Erst dann wird es richtig interessant und das Tempo der Ereignisse nimmt spürbar zu. Der zweite Plot, der in die Handlung integriert ist, wird dabei wunderbar mit dem Hauptstrang der Erzählung verwoben. Man kann es sich an manchen Stellen nicht verkneifen, das Geschehen mit dem wunderschön skurrilen Geschehen aus "Out of Sight" -einem weiteren Soderbergh-Werk mit Clooney- zu vergleichen. Auch hier geht es vielmehr um angenehme Unterhaltung und coole Charaktere und nicht um tiefgreifende und komplexe Erzählstrukturen, die soziale Missstände darlegen soll. Trotz seiner Linearität weist der Film über ein äußerst faszinierendes Gerüst auf, das sich immer weiter verdichtet, je weiter die Handlung fortschreitet. Denn bewusst hat man bestimmte Informationen für das Finale aufbewahrt, so dass der Zuschauer bis zum eigentlichen Coup nicht weiß, wie dieser vor sich gehen soll und welche Rolle jeder einzelne einnimmt. So bleibt es auch für geübte Filmgucker bis zum Schluss spannend, wie sich Danny vorstellt, diese scheinbar unüberwindbare Sicherheitsbarriere der Casinos, zu durchbrechen. In kleinen Häppchen wird das Publikum in seiner Wissensgier befriedigt - und muss sich dann ansehen, wie hier und da kleine unvorhergesehene Ereignisse eintreten, die das Gelingen des Plans erheblich gefährden. Und dann ist da auch noch Tess! Kein Mensch ahnt, wie das jemals klappen soll, wo doch die Ehe offensichtlich wegen Dannys Vergangenheit als Dieb und Lügner in die Brüche gegangen ist.
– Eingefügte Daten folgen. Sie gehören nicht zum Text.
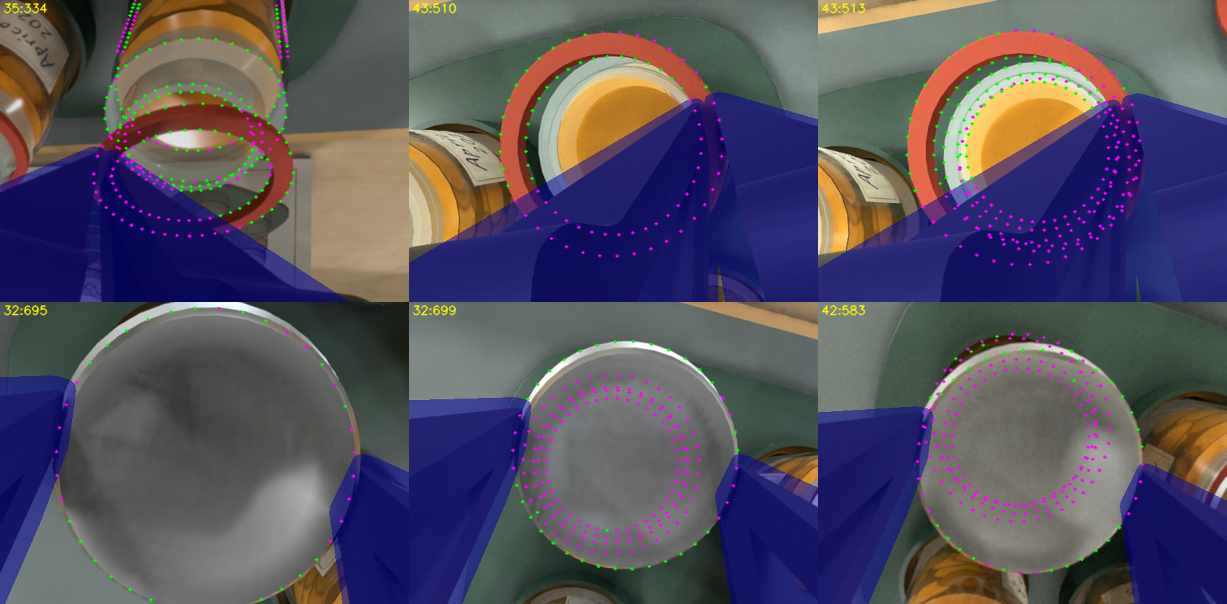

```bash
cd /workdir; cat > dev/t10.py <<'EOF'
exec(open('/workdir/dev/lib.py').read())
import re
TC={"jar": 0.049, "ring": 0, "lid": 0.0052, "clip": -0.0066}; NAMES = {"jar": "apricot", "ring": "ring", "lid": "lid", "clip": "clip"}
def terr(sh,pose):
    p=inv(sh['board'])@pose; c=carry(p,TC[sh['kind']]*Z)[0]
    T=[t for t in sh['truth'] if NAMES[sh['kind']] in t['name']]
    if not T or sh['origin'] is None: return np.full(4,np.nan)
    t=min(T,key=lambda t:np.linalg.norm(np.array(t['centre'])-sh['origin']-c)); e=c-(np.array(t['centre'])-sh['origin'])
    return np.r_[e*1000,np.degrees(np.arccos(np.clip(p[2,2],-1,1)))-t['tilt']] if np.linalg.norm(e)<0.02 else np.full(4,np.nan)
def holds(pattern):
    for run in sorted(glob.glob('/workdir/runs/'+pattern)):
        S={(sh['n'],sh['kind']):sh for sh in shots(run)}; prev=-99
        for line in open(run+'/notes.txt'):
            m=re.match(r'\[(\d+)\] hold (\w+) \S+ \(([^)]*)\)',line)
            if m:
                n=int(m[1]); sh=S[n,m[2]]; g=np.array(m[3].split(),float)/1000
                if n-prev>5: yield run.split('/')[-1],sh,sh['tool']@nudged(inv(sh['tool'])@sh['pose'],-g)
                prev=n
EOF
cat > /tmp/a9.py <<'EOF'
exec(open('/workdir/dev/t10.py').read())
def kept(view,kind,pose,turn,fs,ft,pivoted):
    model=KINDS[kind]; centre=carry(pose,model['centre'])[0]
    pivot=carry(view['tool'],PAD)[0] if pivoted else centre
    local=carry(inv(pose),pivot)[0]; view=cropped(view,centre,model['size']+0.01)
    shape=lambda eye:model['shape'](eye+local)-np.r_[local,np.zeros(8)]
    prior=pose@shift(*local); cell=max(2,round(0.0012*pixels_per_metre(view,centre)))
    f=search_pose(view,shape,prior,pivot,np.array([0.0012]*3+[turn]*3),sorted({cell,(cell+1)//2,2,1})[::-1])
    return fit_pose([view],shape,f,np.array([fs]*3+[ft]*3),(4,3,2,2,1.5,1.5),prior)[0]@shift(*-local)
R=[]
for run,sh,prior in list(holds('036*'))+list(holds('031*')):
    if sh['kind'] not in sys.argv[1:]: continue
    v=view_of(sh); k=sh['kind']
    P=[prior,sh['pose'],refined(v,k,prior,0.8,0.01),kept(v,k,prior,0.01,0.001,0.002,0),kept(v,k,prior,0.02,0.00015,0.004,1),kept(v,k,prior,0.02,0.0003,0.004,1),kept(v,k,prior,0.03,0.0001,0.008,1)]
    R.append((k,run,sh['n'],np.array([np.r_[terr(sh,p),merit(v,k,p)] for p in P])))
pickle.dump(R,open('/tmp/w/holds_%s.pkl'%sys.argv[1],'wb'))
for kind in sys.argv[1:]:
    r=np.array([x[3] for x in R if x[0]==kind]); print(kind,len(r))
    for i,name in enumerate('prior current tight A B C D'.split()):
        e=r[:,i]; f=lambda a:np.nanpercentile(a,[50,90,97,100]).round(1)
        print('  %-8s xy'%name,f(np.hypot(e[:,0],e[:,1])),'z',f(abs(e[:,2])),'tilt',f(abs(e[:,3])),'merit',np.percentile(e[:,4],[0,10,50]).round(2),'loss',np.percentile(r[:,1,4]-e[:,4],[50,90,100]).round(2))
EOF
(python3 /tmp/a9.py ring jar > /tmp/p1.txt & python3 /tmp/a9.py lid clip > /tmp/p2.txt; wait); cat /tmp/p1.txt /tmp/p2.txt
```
Gegen Ende des Films zeigt uns Soderbergh eine Szene vor dem Mirage, einem der Casinos. Es zeigt einen gigantischen Brunnen, ja fast schon ein kleiner künstlicher See, aus dem mehrere Wasserfontänen spritzen - als wollte er uns damit sagen: "Seht ihr, unser cooler Danny Ocean, das stille Wasser, ist sehr tief. Seht, wie es in ihm brodelt!"